Standing in the way of developing public land around Boston is a state procurement law that makes it cumbersome for cities and towns to sell land. The Boston Foundation's report card also highlights the challenge of community opposition to new housing, especially if it is designated as affordable. Some towns have used state funding to buy land for the stated purpose of blocking housing development, the foundation said.

“Streamlining processes and ensuring public dollars intended for the development and preservation of housing cannot be weaponized against housing would be major steps in the right direction,” one of the report card’s authors, Katherine Levine Einstein of the Boston University Initiative on Cities, said in a statement.

The procurement law was written to prevent local governments from engaging in corrupt acts, such as selling land cheaply to favored developers. To comply with the law, two-thirds of a city or town's elected leaders have to agree to declare that certain public land is “surplus” and that selling it is warranted.

Streamlining land procurement

If that happens, the leaders then issue a request for proposals to develop the land, but they can’t consult with any developers to understand what would be financially viable on a property. Sometimes the result is that no one makes a bid to buy the site. If buyers emerge and are successful, they still have to navigate the town or city’s regulatory process without knowing if their project will be approved.

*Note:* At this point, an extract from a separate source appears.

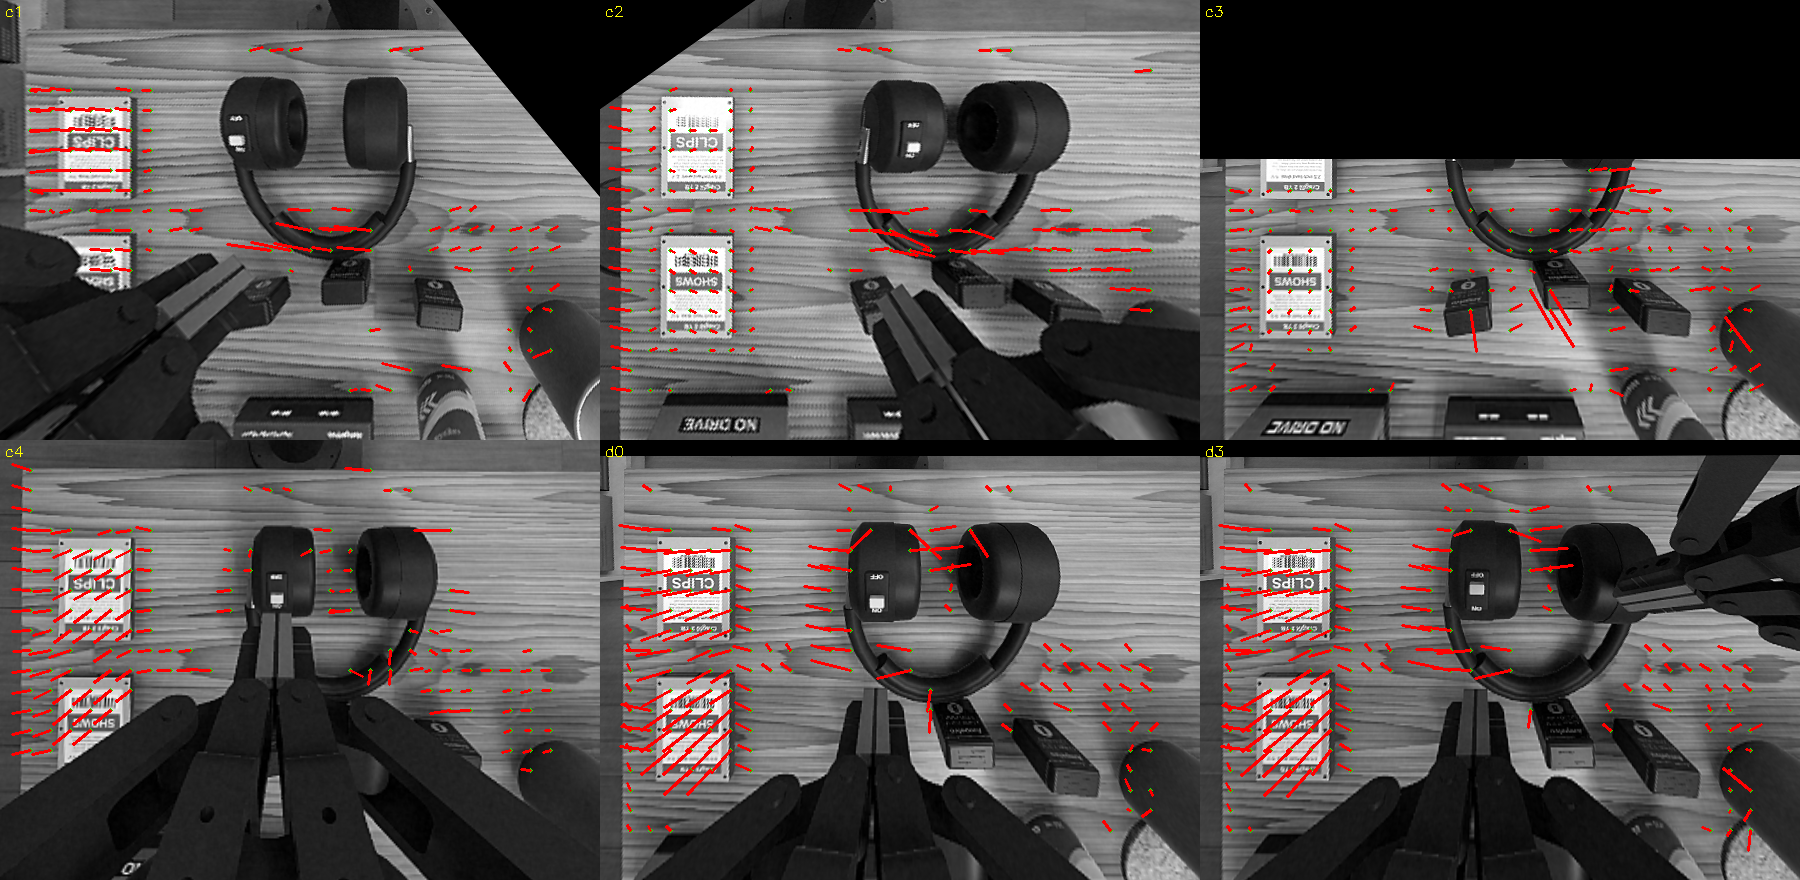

The report card calls for the state to tweak the procurement law so that a simple majority of elected officials can decide to sell land. Once developers’ detailed proposals for affordable housing are chosen and they acquire the land, the foundation says they should be assured that their project will go forward.

Twelve towns and cities in the Boston area have bought land since 2010 to ward off housing development, according to the report card. In half of these cases, they used state funding through the Community Preservation Act, a law that encourages localities to acquire land for housing, recreation and historic or open space preservation. The foundation urged the state to amend the law so that towns can’t use CPA funds to block affordable housing.

From the Homes.com blog: What you need to know about living in Boston, MA

“In general, public land presents policymakers with challenging tradeoffs that weigh a number of important goals, including conservation of valued greenspace, commercial redevelopment, and housing, among others,” according to the report card.

Massachusetts Gov. Maura Healey signed the Affordable Homes Act in August to allow $5 billion in spending on housing over the next five years. Among the act’s provisions is identifying state-owned land appropriate for development at a density of at least four units per acre.

The figure ought to be 15 units per acre, the foundation argues in the report card, matching the minimum in the MBTA Communities Act that the state passed in 2021. That law requires 177 cities and towns in greater Boston to permit more housing close to public transit.